Prioritize emergency savings, retirement savings and debt repayment
Managing your money can feel like you’re looking at an overwhelming to-do list with no idea which task to cross first.
Should You Aim To Pay Off Your Credit Cards Now? Do you need to start saving for your retirement, which is expected to start in 40 years? Are the emergency savings you’ve heard about really this important, especially when you are young and healthy?
The answer to each of these questions is yes. Saving for your future and paying off past debts is not the best situation.
Instead, the idea is to do it all at the same time. But how?
Start by saving
If you are to make it a top priority, it should be establishing a habit that will serve you well all your life: knowing how to save money. It’s crucial to automate this process as much as possible to avoid any extra thinking (and the potential to spend money). Set up direct deposit of your paycheck to a dedicated savings account for emergencies and unforeseen expenses.
The emergency fund plays a vital role in establishing a healthy personal financial ecosystem. By regularly feeding this savings stock, you will have a greater cushion to absorb an unforeseen expense that might otherwise add to your credit card debt.

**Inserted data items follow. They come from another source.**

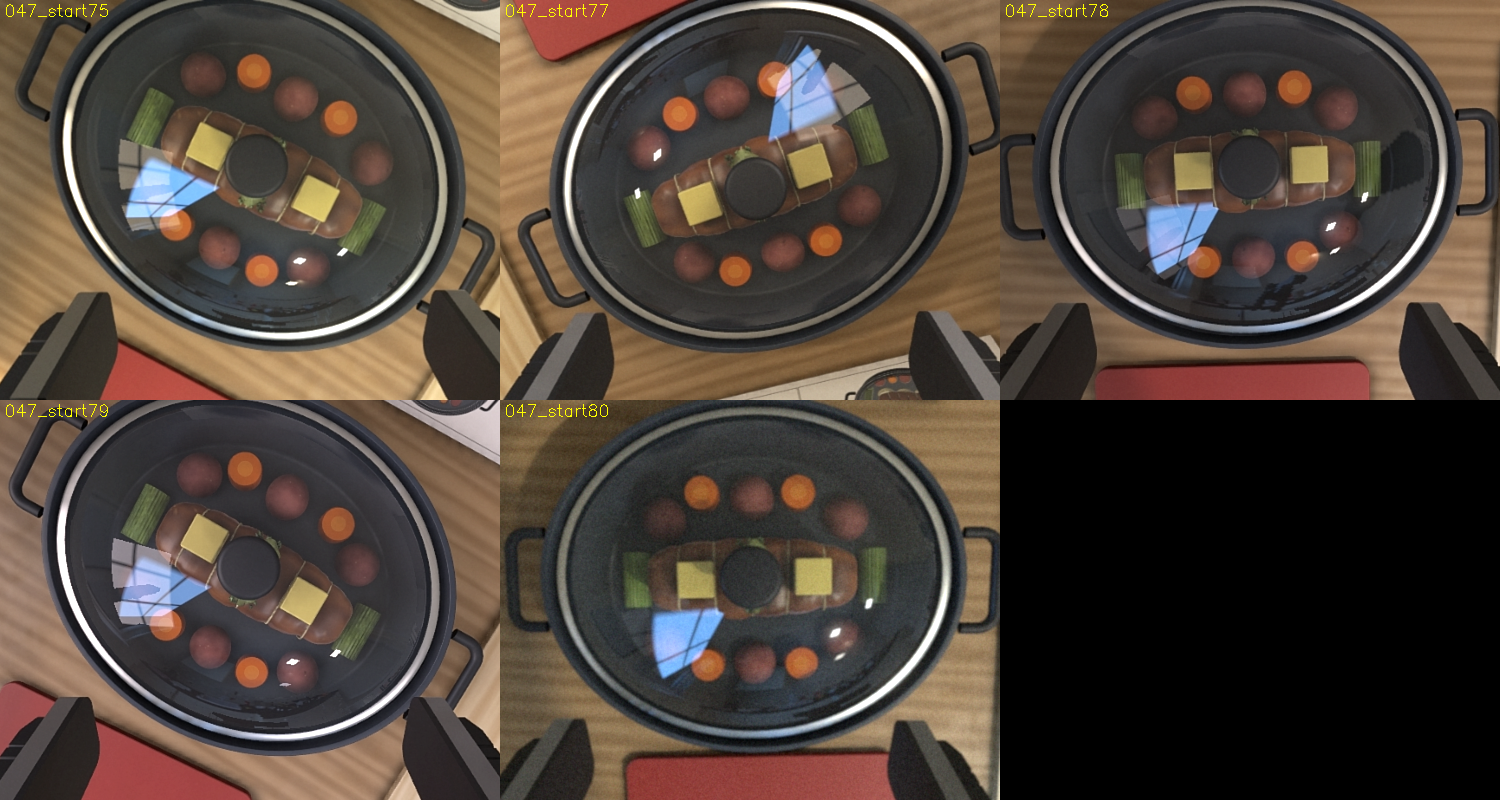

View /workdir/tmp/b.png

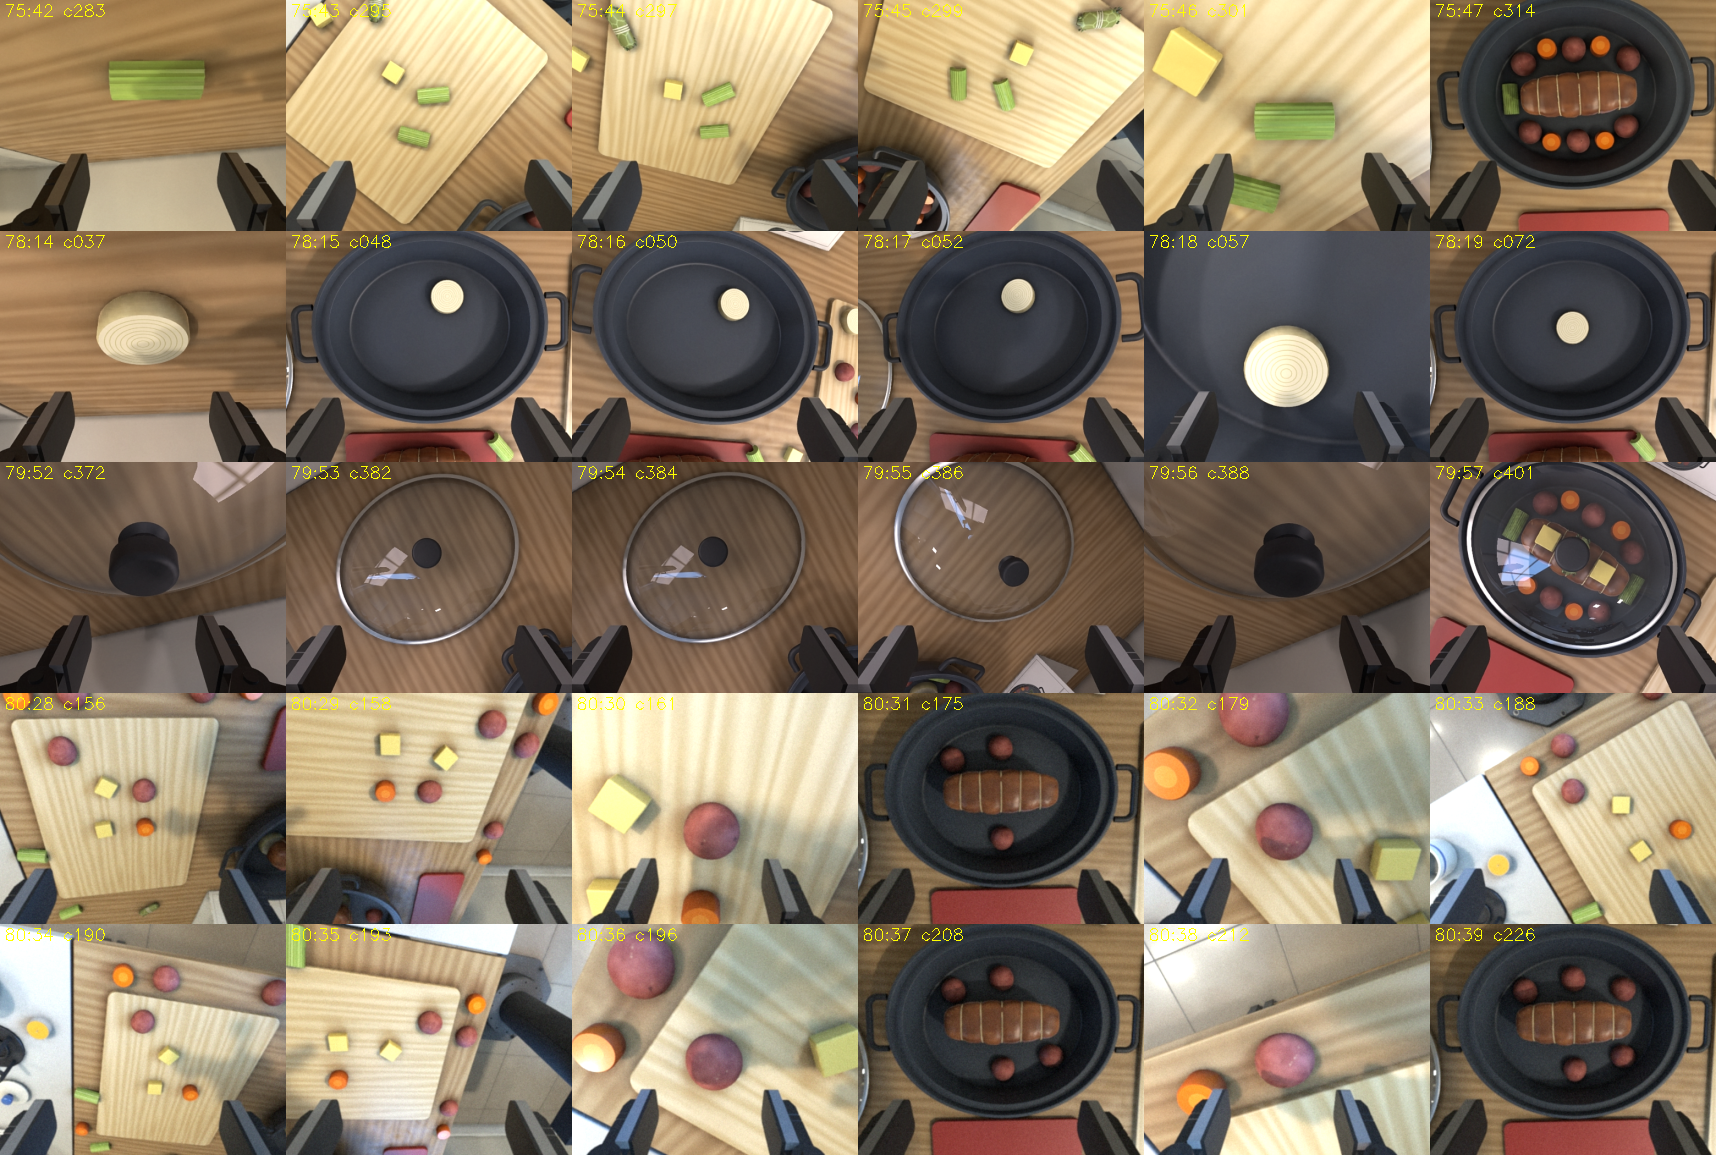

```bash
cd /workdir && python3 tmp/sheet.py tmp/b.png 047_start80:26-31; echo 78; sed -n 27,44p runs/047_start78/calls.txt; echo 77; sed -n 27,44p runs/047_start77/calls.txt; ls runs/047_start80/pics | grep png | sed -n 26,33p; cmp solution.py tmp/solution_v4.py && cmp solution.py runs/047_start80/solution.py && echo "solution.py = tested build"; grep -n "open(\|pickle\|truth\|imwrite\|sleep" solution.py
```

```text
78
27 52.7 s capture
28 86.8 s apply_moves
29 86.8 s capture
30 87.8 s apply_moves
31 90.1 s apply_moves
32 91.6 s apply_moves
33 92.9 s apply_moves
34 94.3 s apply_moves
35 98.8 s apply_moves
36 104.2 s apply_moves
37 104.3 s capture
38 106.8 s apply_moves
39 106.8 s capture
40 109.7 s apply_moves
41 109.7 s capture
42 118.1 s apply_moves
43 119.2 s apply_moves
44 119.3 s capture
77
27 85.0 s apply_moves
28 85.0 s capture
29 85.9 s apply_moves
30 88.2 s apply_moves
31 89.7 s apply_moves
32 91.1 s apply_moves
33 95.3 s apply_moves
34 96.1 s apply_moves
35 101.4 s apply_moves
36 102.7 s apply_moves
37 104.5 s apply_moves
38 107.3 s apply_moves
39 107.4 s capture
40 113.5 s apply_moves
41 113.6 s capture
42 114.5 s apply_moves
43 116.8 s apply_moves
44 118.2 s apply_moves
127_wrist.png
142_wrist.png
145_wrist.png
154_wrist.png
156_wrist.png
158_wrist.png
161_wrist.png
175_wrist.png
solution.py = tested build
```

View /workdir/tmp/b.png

For example, if you need to do a $ 2,000 auto repair tomorrow to make sure you can get to work, the ability to tap into your emergency savings fund is crucial. This means that you can avoid putting that $ 2,000 expense on a credit card with a 15% interest rate.
Don’t miss out on any retirement savings benefit
Since you are saving for what you don’t want, you should also save money for what you don’t want. to do want to see on the horizon: the freedom to enjoy your time after your years of work are in the rearview mirror. If your employer offers a 401 (k) or other tax-advantaged pension plan, take advantage of it through payroll deduction and be sure to inquire about match possibilities. Contribute as much as possible to maximize this benefit because it’s something everyone should love: free money.
If you don’t have an employer-sponsored retirement plan – or have the opportunity to save even more – set up automatic transfers from your checking account to an IRA to get government tax benefits for your retirement planning. responsible retirement.
Aim for the 10-15 percent rule
Between your emergency savings and your retirement plan, you should aim to contribute between 10 and 15 percent of your monthly income.
Reaching that mark will be difficult until you’ve reduced your high-cost debt to zero, but here’s the simple tip to remember from day one: don’t put off your savings until you’ve paid off your money in full. your debt. Any delay means you will miss out on valuable compound growth. And if you delay once, you risk delaying over and over again. So put something away now – every dollar counts – and regularly review your budget to see if you can save even more.
Develop a game plan to beat the debt
The savings strategy can be a routine to put in place and forget, but tackling your debt will require more energy and attention.
There is no one-size-fits-all approach to getting out of debt, but there are two starting points to consider. Both are rooted in analogies to winter weather, so think of it this way: embrace hard work in the cold now to get you on your way to sunnier days at the beach later.
- The avalanche method: From a purely financial standpoint, you will minimize financing costs by starting with the debt that has the highest interest rate. Spend as much money on it as possible while making the minimum payment on all others until it is paid off. Then move on to the next highest interest rate. You go down the mountain of interest rates from top to bottom, much like the avalanche.
- The snowball method: Instead of focusing on the interest rate attached to it, the snowball method focuses on the balance. You will start by committing as much money as possible for the smallest balance you are carrying while making the minimum payment on your other debts. When the first balance reaches zero, go to the next smallest balance. The amount you contribute towards a debt will snowball as you pay off each balance. Plus, the morale you can get from seeing every zero balance can inspire you to keep snowballing.
Remember that not all debt is created equal
As you work to free yourself from debt, it’s important to recognize that certain types of debt don’t need to be high on your priority list. If you’re paying off a 30-year mortgage with a 3% interest rate, there’s no rush. Of course, it can be nice to see your capital decrease, but you could also get a higher return by investing that money. Plus, you get a return on that debt by increasing the equity in your home.
Don’t let today’s mistakes be tomorrow’s regrets
Juggling savings for multiple reasons and reducing your debt can seem daunting right now, but getting the job done will put you in a position for less stress in the long run. Just ask others who have been in your shoes: Almost 40% of those polled in Bankrate’s recent financial security survey cited not saving enough – whether for emergencies or retirement – as their biggest financial regret.